In other words - what's the configuration of the machine that was used to run the Northface demo?
The way the interview started, is really nice!
Karsten did a great job on the interview aswell.
I've only tried the downloaded files. I've only had my MCE PC for like 2 days, so I'm not even sure how I'd try the streaming files at this point. The video in this post works, actually...but for instance all four videos in the deepwindows_probert_clip1_MBR.wmv video series show thumbnails but won't actually play through the 360. I'd say about 2/3 won't play, the other 1/3 work fine through the 360.
That's definitely the most powerful 3D I've seen in WPF to date.
I'de also love to try out that demo.
I'd also like to get a better look at the sphere demo shown in this video. Great work
Surely some apps won't work at all using these two technologies? Otherwise it must be a real pain to cater for non-DX enabled graphics cards.

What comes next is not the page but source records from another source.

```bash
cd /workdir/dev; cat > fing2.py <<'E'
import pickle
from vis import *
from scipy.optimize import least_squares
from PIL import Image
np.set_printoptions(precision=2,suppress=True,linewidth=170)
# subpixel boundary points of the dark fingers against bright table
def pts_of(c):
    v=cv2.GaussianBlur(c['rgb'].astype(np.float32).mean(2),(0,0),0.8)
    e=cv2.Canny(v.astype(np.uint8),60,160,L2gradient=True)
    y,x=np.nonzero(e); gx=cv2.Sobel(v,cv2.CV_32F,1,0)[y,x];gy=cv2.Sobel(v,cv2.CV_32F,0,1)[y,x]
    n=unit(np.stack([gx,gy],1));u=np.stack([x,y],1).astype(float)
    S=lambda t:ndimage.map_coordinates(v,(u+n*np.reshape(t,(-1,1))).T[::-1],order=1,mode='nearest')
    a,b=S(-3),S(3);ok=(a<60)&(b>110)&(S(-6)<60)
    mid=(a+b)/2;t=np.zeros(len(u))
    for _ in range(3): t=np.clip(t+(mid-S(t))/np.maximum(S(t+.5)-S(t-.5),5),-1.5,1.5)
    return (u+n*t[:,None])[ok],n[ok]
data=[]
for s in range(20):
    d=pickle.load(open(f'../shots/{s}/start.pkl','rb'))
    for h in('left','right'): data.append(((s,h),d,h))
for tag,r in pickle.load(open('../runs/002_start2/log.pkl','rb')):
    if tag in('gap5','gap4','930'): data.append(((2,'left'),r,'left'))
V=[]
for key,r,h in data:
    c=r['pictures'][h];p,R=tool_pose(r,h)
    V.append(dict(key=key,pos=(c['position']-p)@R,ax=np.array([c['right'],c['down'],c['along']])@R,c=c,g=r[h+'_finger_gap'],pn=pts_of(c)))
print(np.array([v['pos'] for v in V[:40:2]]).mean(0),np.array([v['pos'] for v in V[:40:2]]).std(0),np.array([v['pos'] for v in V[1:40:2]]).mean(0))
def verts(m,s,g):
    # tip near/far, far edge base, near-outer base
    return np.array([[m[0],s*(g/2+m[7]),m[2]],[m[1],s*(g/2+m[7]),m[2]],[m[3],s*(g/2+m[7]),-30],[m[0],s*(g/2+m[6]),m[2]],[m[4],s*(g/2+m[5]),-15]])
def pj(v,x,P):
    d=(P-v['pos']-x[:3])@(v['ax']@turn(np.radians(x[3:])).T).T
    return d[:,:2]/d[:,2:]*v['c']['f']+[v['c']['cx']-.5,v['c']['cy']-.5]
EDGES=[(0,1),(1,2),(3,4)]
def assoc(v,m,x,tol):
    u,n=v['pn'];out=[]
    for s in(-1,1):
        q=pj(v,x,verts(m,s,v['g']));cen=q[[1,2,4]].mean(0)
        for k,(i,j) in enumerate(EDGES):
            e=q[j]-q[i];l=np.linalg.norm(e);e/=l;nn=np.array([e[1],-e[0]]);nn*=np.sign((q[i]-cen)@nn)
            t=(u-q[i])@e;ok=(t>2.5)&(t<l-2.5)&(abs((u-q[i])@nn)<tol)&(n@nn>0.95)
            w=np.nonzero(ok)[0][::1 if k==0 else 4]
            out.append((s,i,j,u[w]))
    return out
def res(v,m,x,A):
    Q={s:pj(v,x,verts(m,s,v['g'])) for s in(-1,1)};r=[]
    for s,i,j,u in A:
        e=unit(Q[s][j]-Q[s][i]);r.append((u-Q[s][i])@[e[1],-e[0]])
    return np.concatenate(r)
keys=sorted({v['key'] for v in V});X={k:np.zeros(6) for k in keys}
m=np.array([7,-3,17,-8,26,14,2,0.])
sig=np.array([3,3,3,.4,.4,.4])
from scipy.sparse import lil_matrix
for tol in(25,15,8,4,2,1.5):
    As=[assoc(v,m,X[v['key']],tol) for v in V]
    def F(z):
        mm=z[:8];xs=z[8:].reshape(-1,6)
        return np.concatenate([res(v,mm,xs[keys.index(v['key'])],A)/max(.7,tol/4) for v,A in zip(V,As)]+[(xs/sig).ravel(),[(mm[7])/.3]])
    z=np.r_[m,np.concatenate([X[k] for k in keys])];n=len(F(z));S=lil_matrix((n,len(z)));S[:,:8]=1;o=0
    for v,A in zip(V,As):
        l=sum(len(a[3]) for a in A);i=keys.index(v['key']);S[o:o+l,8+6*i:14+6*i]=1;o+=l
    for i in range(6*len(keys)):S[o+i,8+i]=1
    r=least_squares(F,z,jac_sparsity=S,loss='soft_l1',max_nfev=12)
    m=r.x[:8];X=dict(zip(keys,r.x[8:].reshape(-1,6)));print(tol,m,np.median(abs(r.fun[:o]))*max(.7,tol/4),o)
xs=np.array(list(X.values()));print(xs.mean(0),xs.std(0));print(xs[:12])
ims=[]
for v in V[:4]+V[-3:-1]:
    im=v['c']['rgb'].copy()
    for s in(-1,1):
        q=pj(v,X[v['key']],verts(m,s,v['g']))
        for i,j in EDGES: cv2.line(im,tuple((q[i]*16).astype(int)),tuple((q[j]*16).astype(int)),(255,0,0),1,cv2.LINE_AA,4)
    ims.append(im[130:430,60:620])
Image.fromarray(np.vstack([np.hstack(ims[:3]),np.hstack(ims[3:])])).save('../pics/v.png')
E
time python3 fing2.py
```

Check out this article on Desktop Composition Remoting: http://blogs.msdn.com/mikekol/archive/2006/02/22/537325.aspx
So, it sounds like you could run these in Remote Desktop--or in a virtual machine via Remote Desktop (but not in the virtual machine "directly"). I haven't had the chance to see what kind of performance you can expect out of such a setup, but I'm anxious to try it out! My guess is that a text surface might be animated quickly through a combination of local caching and local composition, but you're always going to get stuttering video unless media remoting (something akin to the Media Center Extender technology) is also implemented. Even, then, though, you're at the mercy of how much bandwidth you have available--you're not going to be able to watch high-quality video on a 56kbps line.
Can we get the 3D sphere sample (or at least the compiled bits) ?!?!
I would love to have a try at this demo!